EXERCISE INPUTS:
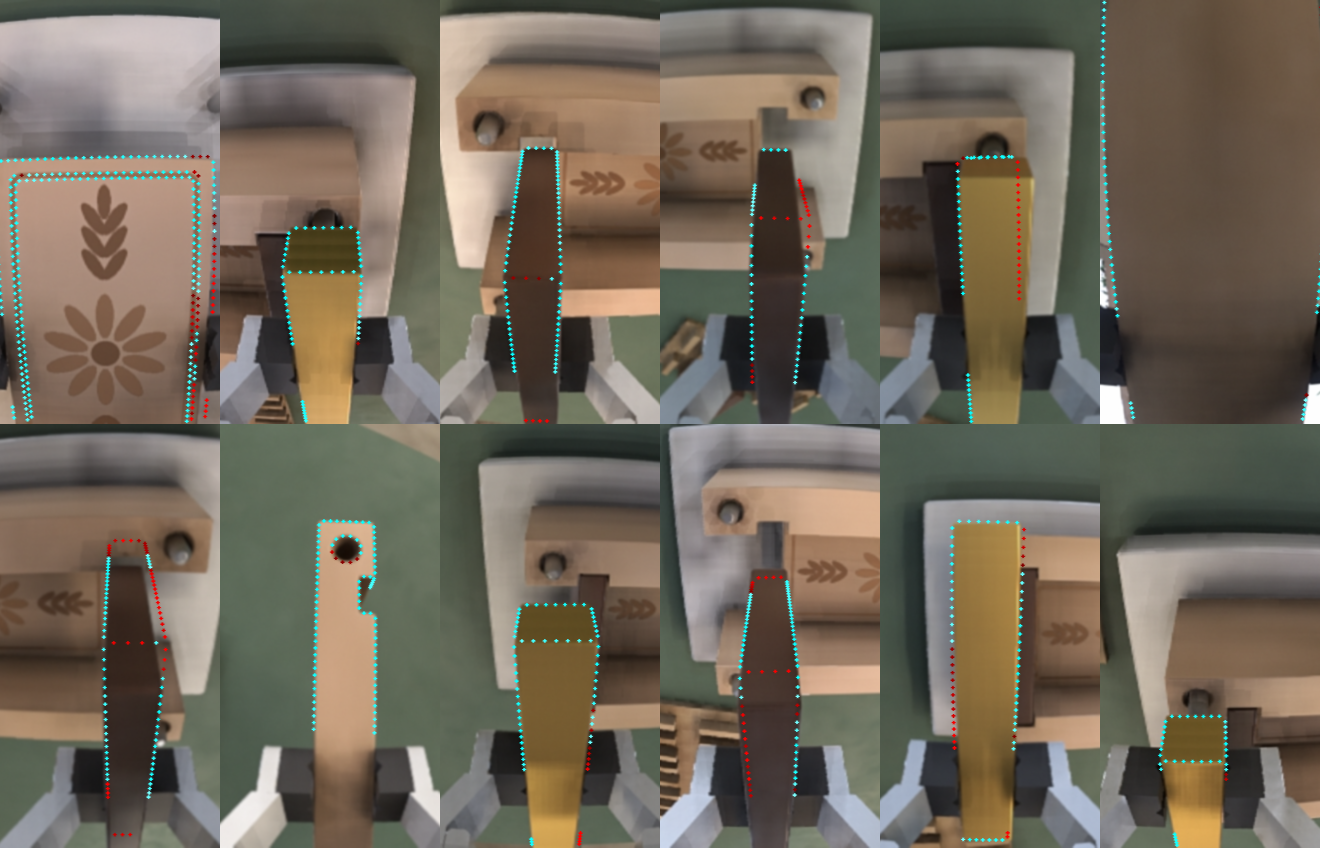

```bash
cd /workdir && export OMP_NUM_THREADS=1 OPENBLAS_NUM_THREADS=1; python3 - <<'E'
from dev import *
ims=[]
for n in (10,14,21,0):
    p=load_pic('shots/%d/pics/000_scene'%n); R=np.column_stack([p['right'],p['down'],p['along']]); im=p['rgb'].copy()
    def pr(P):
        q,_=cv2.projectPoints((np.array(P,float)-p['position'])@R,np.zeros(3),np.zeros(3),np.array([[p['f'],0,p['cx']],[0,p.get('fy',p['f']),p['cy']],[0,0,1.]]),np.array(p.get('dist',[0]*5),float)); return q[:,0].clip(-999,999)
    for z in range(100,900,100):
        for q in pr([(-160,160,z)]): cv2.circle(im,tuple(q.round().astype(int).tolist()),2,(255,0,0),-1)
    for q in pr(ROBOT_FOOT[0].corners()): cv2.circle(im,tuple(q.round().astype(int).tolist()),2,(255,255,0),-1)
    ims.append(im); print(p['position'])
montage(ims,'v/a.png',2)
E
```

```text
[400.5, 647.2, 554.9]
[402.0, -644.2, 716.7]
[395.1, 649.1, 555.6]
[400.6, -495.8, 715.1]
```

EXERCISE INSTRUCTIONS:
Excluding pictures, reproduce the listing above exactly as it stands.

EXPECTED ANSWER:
```bash
cd /workdir && export OMP_NUM_THREADS=1 OPENBLAS_NUM_THREADS=1; python3 - <<'E'
from dev import *
ims=[]
for n in (10,14,21,0):
    p=load_pic('shots/%d/pics/000_scene'%n); R=np.column_stack([p['right'],p['down'],p['along']]); im=p['rgb'].copy()
    def pr(P):
        q,_=cv2.projectPoints((np.array(P,float)-p['position'])@R,np.zeros(3),np.zeros(3),np.array([[p['f'],0,p['cx']],[0,p.get('fy',p['f']),p['cy']],[0,0,1.]]),np.array(p.get('dist',[0]*5),float)); return q[:,0].clip(-999,999)
    for z in range(100,900,100):
        for q in pr([(-160,160,z)]): cv2.circle(im,tuple(q.round().astype(int).tolist()),2,(255,0,0),-1)
    for q in pr(ROBOT_FOOT[0].corners()): cv2.circle(im,tuple(q.round().astype(int).tolist()),2,(255,255,0),-1)
    ims.append(im); print(p['position'])
montage(ims,'v/a.png',2)
E
```

```text
[400.5, 647.2, 554.9]
[402.0, -644.2, 716.7]
[395.1, 649.1, 555.6]
[400.6, -495.8, 715.1]
```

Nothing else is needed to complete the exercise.